То ли от природы он был так бессовестно драчлив, то ли ненавидел всех двуногих существ, но только, чуть завидев на лужайке движущуюся фигуру, Васька, свирепо изогнув шею и выставив вперед свои винтообразные рога, как выпущенная торпеда устремлялся к ней, несясь через всю лужайку.
Спасенье было одно – удирать во все лопатки, пока Васька не наподдал сзади своим мощным боевым оружием. Не бараном бы ему быть, а бизоном в каких-нибудь пампасах!

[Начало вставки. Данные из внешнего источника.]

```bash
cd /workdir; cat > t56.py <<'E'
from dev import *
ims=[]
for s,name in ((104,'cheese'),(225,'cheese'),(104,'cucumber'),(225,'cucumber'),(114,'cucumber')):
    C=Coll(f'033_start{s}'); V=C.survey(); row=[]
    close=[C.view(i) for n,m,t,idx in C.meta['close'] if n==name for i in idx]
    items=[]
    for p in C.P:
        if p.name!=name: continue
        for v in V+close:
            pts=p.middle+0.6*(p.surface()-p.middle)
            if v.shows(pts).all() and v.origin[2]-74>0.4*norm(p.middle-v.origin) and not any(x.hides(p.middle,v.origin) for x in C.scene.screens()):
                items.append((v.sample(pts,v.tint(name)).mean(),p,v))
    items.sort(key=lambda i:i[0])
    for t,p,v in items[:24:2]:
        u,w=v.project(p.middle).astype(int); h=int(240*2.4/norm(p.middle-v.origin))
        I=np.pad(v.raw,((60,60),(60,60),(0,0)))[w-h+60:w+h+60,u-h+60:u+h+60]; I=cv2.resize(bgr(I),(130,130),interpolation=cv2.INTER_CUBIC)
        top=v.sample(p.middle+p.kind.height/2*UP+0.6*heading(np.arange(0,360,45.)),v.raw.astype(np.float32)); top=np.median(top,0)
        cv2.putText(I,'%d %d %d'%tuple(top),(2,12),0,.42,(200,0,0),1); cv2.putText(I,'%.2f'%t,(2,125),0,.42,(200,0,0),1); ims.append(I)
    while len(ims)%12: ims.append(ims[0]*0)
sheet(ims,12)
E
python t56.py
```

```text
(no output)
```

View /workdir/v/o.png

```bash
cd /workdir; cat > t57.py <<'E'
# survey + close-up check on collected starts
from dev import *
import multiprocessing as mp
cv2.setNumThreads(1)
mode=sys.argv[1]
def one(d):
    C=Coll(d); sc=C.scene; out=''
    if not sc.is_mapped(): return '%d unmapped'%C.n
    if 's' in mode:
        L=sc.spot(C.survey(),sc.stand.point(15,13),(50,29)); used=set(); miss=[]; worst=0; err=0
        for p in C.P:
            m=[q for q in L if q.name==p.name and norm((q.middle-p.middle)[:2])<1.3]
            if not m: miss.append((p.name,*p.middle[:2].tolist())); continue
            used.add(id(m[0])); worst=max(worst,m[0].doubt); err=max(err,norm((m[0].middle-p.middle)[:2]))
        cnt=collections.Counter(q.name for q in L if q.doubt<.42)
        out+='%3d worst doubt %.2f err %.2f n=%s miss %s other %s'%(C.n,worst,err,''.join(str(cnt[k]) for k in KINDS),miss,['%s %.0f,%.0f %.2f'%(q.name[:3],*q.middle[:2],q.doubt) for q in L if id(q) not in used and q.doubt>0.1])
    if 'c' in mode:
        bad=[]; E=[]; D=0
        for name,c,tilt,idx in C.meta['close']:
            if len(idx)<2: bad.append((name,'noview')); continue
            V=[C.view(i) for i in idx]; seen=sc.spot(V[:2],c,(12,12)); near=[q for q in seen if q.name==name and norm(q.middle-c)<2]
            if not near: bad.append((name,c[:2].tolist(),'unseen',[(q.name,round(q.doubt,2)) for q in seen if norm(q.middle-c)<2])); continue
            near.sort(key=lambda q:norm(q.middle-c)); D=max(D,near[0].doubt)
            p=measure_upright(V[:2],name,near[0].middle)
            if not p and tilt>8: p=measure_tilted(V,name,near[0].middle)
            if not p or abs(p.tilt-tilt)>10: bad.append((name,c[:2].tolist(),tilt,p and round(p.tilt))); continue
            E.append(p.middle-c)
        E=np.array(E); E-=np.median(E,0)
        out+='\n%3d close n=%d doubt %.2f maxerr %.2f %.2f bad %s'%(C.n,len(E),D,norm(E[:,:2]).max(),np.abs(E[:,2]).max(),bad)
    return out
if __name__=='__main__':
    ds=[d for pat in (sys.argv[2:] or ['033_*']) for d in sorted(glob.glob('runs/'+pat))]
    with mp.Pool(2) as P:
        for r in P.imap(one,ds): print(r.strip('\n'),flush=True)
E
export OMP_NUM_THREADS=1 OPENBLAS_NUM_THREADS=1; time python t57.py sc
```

…Мошево. Наши больничные бараки, или, как их громко величали, «корпуса», были обнесены высокой кирпичной стеной с широким кружевом колючей проволоки наверху, с вышками и прожекторами по углам. Это была «больничная зона», но с одной стороны она граничила с зоной лагерной.
Там был обычный лагерь с лесоповалом и еще какими-то «общими» работами, со столовой и клубом и культурно-воспитательной частью – КВЧ – как по идее и полагается быть в каждом лагпункте, хотя и не везде было.
…Я уже пару месяцев работаю дежурной сестрой в хирургическом отделении Мошевской больницы. Дежурю сутки через сутки.
По вечерам в свободные дни, пока не захолодало, мы с Катериной старались незамеченными пробраться у самой стены в дальний угол лужайки, где за высоченными лопухами можно было укрыться от бешеного Васьки. Если это удавалось, нас ждал целый вечер блаженных часов, до самого отбоя.
Расстелив на траве одеяло, можно было валяться, читать, болтать о чем угодно, смотреть в розовое закатное небо… Если только природа и Васька были милостивы.
В эти дни мы отсыпались до вечера после круглосуточного дежурства, а когда вечер проходил, снова спали до утра перед следующим дежурством. На «жизнь» только и оставались выпадающие через день эти несколько вечерних часов на закате, окрашенных тихой задушевной беседой.